Week 2 Flashcards
Unbiasedness
This concept says that we will estimate the true population coefficient on average, since our distribution will be normally distributed and centered around the true value, even though we sometimes make over/underestimations.
E(B-hatt)=B.
We say that the estimator is an unbiased.
(Holds under OLS1-4)
Consistency
As the sample size increases, we observe decreased variability of the estimates. Becomes more concentrated around the true value –> so for very large samples we can say that B-hatt=B. This is called consistency. B-hat is consistent for B.
(Holds under OLS1-4)
The power of the test
It is the ability to detect false hypotheses by triggering rejections. Detect deviations from the null hypothesis. If the difference between B-hat and B (which is the numerator in the T-statistic) is positive this means a shift of the N(0,1) to the right - IF this movement increases the probability (the gained critical region in the positive side>the loss in the neg region) it means that the overall prob of rejection increases. –> Assuring that more rejections are done if H0 is wrong –> POWER.
How to get around the linearity assumption when using non-linear functions?
We create a new variable for the squared x1, so that x2=x1^2. This will let our regression model to look linear and we can therefore estimate our betas. But we must be carfeul when interpreting the betas, because we cannot use the ceteris paribus - cannot hold x2 still while changing x1 because x2 contains x1 as well.
Interpret:
- level-level
- level-log
- log-level
- log-log
- Level-level: a 1 unit change in x leads to B change in Y.
- Level-log: a 1% change in x leads to B/100 change in Y.
- Log-level: a 1 unit change in x leads to B*100 change in Y.
- Log-log: a 1% change in x leads to B% change in Y (elasticity!!)
Dummy variable
Random variable that takes the value 1 for a subpopulation satisfying a certain property and the value 0 for everyone else. Used to model group membership. The zero group is called the base or benchmark group.
Also common to use with interaction term when the marginal effects are different in the different groups.
Interpret the coefficient for the dummy variable?
It is the difference between the intercepts corresponding to the two groups. The curve will shift with this parameter.
Interpret the coefficient for the dummy variable when it is multiplied by another regressor?
Then we have a dummy variable that also changes the effect/slope of that regressor. When taking the partial derivative w/r to that regressor, say x1, we will see that the the parameter will give us the difference in the marginal effect of x1.
Modeling complementarities between regressors:
It is the same as for dummy variables, we multiply two regressors. The difference here is that both variables are measured on a real scale (dummy only 0 or 1). This will give us a coefficient measuring how they work together: one direct effect of x1 and one indirect effect of x1 that goes through this third combined regressor.
Asymptotic approximation
The statements are true only in very large samples.

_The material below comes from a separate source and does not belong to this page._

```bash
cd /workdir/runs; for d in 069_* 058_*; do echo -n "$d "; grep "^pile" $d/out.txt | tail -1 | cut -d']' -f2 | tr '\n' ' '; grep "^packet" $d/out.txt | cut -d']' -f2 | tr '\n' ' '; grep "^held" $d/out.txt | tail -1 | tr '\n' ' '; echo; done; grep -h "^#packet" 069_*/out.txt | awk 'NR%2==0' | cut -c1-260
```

3 things that will reduce the var(B-hat1):
- decreasing the variance of U
- increasing the variance of x1
- decreasing the correlation between x1 and other regressors.
All of these will help making better predictions of U-hat and therefore reducing the variance in our estimates.
Decision rule in hypothesis testing with a test statistic:
If the test statistic in absolute value is larger than the critical value calculated from the level of significance (within the critical region), we reject the null hypothesis and stop believing it’s true. Instead we make a statement about the population that is in line with the alternative hypothesis. This rule is equivalent to finding out that the p-value is smaller than alpha.
Important difference between F-test and two-sided t-test:
That the t-test is two sided so you have to take into account that the alpha (probability of type-1 error) must be divided on the two sides, while in the F-test we only consider the right hand side as it is skewed to the right.
Confidence interval for a coefficient:
A random set of possible values for B such that the true value is contained in this set with a pre-specified probability. That probability is called the “confidence level”.
What is the numerator/denominator degrees of freedom?
The numerator is q=the number of tested coefficients. The denominator is n-(k+1).